The results of this study state that overall, in all 3 categories, throwing distance improved, although the way in which they improved was varied. Throughout practice, the increasing distances being thrown were affected by the objects in the practice set. This suggests that the physical properties of the objects did play a part in the outcome of the distances thrown.

The angle of release results did not show significant mean changes in angle of release. The average angles of release remained close to 33 degrees in all categories, through all training and testing, which is in turn close to the optimal angle of 36 degrees as found in previous studies.
However, upon examining the variability of the angle of release showed that angle of release did become more consistent throughout practice. This was calculated by the standard deviations from the first and last weeks of practice, and a 3 - way mixed design ANOVA conducted on them.
In constant the density and constant weight categories, the smaller the object showed a greater variability in release angle. The constant size group showed only variations in object weight and showed no object effect, showing that the size of the object played little part in angle of release.
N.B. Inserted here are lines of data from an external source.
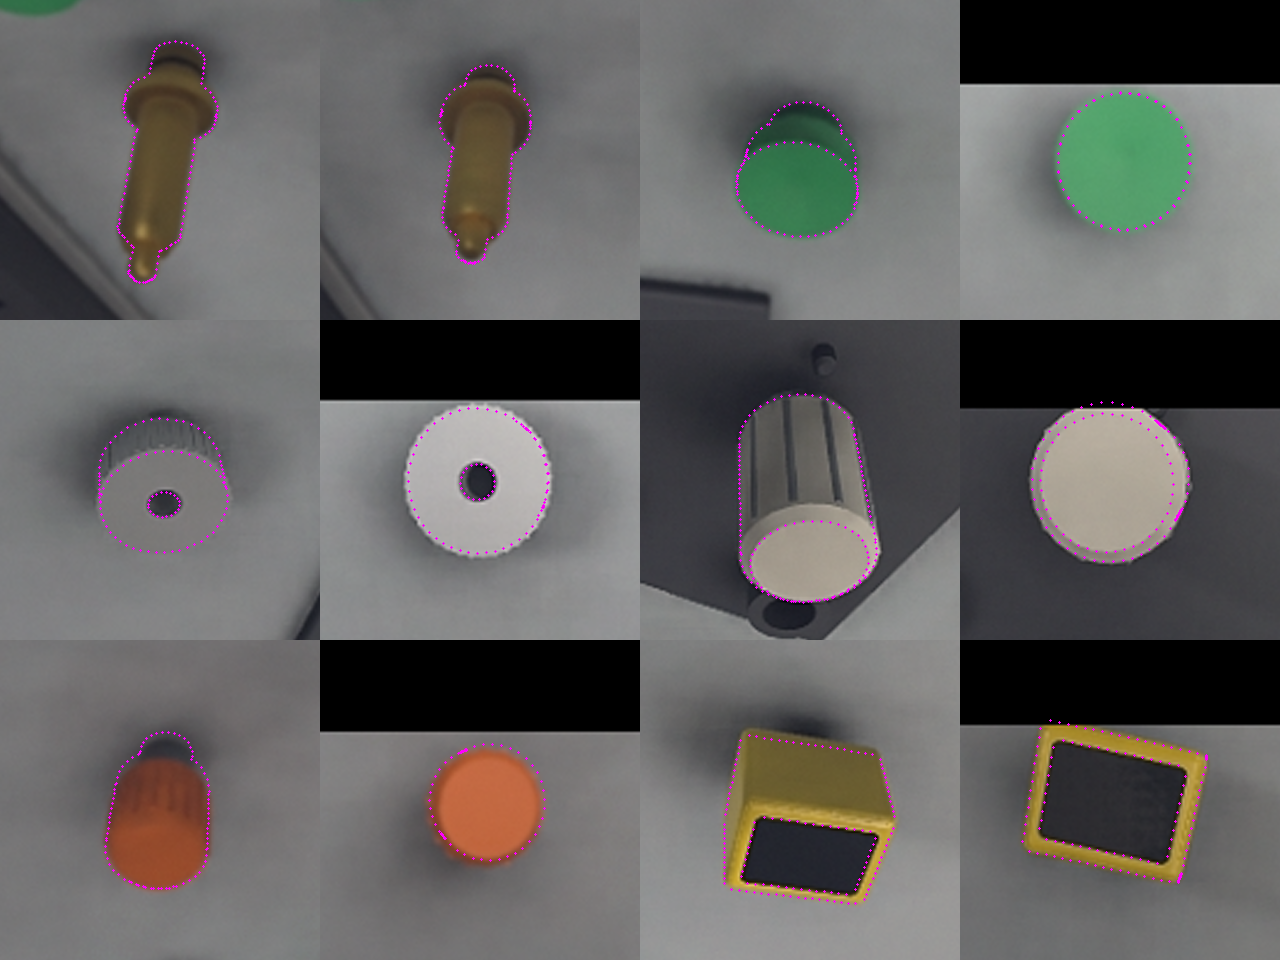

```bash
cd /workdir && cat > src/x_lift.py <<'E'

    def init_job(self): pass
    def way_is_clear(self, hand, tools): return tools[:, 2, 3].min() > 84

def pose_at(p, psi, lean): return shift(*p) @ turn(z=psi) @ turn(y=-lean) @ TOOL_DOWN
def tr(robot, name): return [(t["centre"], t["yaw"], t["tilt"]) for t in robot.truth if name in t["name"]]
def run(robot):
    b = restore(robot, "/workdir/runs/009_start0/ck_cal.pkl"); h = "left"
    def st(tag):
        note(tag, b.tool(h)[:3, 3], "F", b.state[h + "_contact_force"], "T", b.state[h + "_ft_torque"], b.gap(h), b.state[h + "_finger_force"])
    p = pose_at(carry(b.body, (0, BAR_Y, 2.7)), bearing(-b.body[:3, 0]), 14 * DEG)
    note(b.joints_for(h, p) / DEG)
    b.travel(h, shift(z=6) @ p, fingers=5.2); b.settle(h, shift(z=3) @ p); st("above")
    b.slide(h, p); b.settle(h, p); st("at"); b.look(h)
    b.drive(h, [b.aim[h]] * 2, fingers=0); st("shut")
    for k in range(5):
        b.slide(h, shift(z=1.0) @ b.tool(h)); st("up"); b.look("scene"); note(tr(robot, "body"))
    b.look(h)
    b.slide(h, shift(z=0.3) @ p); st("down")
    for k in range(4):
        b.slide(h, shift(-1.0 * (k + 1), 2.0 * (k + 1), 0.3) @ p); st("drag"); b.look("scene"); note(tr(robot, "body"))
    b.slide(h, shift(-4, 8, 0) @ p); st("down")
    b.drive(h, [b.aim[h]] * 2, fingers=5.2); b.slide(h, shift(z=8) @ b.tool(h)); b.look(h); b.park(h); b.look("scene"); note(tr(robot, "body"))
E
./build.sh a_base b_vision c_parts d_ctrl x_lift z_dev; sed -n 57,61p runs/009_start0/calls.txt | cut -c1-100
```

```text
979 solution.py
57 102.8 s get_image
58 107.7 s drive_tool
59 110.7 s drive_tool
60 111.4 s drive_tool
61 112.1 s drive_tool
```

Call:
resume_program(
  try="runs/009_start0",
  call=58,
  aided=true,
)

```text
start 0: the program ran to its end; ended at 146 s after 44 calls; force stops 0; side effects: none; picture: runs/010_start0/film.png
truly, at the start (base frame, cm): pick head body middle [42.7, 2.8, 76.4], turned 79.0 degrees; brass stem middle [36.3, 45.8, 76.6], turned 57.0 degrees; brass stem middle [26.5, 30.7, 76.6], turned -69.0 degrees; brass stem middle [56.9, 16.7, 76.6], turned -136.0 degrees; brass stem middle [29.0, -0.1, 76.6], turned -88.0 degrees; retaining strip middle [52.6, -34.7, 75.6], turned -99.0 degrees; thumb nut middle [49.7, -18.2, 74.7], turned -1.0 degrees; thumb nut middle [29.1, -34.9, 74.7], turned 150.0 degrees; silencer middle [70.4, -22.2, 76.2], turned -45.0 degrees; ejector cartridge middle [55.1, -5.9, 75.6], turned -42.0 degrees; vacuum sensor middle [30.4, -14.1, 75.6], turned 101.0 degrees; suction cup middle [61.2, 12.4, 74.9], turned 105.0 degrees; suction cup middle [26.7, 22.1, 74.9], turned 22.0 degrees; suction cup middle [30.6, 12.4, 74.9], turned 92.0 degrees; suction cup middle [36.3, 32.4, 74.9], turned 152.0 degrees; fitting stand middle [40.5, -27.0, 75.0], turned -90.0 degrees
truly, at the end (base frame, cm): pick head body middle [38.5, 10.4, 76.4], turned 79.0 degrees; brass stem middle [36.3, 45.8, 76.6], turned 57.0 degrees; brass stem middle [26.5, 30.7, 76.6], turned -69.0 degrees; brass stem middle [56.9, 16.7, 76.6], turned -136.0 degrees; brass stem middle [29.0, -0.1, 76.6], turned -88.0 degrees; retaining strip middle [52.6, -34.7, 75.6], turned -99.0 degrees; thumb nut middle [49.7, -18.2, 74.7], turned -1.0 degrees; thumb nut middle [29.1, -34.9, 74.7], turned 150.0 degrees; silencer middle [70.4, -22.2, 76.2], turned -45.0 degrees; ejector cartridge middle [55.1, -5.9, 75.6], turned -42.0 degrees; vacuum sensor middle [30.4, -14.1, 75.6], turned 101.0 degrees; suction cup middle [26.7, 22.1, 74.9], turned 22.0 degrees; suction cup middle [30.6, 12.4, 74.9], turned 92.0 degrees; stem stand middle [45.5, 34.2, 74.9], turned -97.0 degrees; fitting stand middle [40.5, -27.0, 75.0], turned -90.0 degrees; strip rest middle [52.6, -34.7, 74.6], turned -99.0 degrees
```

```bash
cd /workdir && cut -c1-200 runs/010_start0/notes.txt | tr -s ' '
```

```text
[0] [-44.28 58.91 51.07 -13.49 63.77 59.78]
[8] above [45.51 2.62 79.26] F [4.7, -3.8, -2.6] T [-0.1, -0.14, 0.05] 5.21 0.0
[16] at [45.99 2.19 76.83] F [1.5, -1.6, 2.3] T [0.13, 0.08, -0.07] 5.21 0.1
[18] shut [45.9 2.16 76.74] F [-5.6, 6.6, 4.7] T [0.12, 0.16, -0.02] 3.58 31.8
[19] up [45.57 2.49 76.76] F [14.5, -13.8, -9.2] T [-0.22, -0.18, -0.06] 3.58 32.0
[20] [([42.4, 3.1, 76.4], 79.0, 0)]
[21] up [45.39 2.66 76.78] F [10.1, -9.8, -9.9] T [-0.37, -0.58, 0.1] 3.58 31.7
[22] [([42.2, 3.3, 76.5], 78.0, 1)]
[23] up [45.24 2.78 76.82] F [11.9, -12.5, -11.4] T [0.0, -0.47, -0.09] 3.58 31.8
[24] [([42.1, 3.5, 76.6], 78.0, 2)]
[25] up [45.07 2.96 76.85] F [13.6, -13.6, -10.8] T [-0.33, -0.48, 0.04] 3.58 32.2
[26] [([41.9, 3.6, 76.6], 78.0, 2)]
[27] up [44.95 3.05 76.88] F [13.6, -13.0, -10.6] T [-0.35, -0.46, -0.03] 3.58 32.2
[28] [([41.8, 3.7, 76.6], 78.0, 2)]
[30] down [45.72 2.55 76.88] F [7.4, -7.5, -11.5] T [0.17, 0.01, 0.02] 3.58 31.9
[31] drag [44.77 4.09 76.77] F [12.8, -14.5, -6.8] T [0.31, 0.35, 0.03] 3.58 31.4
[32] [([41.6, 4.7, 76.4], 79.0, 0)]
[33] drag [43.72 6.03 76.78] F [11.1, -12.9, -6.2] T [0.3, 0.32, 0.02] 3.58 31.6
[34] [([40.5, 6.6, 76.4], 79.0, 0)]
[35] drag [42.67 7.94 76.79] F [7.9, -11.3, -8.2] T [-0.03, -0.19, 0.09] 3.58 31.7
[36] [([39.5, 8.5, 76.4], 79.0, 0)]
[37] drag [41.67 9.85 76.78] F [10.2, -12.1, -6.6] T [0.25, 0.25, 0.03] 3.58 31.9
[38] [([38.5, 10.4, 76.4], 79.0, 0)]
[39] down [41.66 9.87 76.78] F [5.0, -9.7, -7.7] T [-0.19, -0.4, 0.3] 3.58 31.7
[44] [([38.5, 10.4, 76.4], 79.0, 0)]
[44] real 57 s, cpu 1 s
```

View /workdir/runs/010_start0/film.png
Finally, speed of release increased up to 50% throughout practice but each category displayed a different pattern. Separate ANOVAs were performed in order to determine the effect of objects on release speed in each category and practice week. With practice, release speeds were increasingly affected by objects for all groups. Tukey HSD post-hoc analyses showed that consistently greater release speeds came from the lighter objects in the constant density and size categories. The lightest object was thrown with the highest speed. In the constant weight group however, release speed increased consistently regardless of the size of the object. This suggests that release speed varied with object weight but not object size.

It was found that improvements in throwing performance were mainly due to an increase of release speeds. Analysis found that release speeds varied with object weight but not size.